N博士の猫

N博士の猫
                          -修.

 「N博士、その猫どうしたんですか?」
 投資家のエージェントはN博士のラボを再び訪れていた。N博士は重力制御の権威であり、そして千年に一度の天才と言われていた。そして最近、遂に重力制御を完成させ、投資家に大きなリターンを与えることができた。その結果、投資家は更なるリターンを期待して、新しいラボと潤沢な研究費を与えていた。エージェントは定期的にN博士のもとを訪問して、新たな研究成果がないか確かめていたのだ。
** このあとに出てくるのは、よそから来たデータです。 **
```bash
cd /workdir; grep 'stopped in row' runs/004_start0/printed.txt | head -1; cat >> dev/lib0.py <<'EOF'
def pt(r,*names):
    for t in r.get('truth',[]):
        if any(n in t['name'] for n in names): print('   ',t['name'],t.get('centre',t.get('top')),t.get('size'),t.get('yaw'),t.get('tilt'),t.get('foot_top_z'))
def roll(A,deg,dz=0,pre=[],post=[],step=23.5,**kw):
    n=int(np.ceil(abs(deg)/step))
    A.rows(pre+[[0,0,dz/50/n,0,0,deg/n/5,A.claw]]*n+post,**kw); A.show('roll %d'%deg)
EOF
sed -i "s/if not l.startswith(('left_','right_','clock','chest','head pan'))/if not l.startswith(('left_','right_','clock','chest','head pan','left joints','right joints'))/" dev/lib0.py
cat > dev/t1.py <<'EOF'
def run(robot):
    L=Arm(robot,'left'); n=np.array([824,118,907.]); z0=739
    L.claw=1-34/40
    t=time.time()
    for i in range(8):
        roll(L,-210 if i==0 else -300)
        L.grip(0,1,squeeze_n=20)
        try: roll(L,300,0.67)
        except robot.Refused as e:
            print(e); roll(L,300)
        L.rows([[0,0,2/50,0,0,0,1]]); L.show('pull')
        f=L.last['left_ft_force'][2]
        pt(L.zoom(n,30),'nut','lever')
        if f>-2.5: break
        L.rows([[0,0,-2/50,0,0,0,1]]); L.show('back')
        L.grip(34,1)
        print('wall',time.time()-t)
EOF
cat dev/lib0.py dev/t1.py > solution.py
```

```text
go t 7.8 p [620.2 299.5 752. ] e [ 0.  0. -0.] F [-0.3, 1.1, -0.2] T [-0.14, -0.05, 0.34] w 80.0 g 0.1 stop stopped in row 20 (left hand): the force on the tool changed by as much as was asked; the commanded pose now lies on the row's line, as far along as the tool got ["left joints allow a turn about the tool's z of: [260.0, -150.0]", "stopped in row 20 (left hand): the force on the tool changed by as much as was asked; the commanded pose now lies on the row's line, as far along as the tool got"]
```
 「この猫は近所のペットショップで売っていたものだ。」
 N博士の膝の上には小さな三毛猫が眠っていた。
 「いや、それより、またどうして猫を飼う気になったんですか?」
 N博士は猫を優しく撫でながら答えた。
 「あー、理由か。理由は2つある。一つは、前に作った研究サポートロボットがうまく動くようになったためだ。
 「ワープの研究を手伝わせる予定だった『Nダッシュ』ですね。いったい、どんな手を使って研究を再開させたんですか?」
 「うむ、いい質問だ。わしの知り合いに心理学者が居るのだが、そいつからロボットに自信を持たせるのが良いだろうとアドバイスをもらったのだ。そこでロボットに『君ならできる。大丈夫だ。』などと声を掛けておったら、無事、ワープの研究に戻ってくれたのだ。」
 「そうなんですね。これで研究が進みますね。」
 エージェントは、研究サポートロボット「Nダッシュ」はN博士の考え方や行動パターンをシミュレートしているが、心理学者はN博士の性格を熟知しているのだろうと思った。もし、今度N博士が研究に行き詰まったら、自分もN博士に自信を持たせる言葉を掛けてみようとほくそ笑んだ。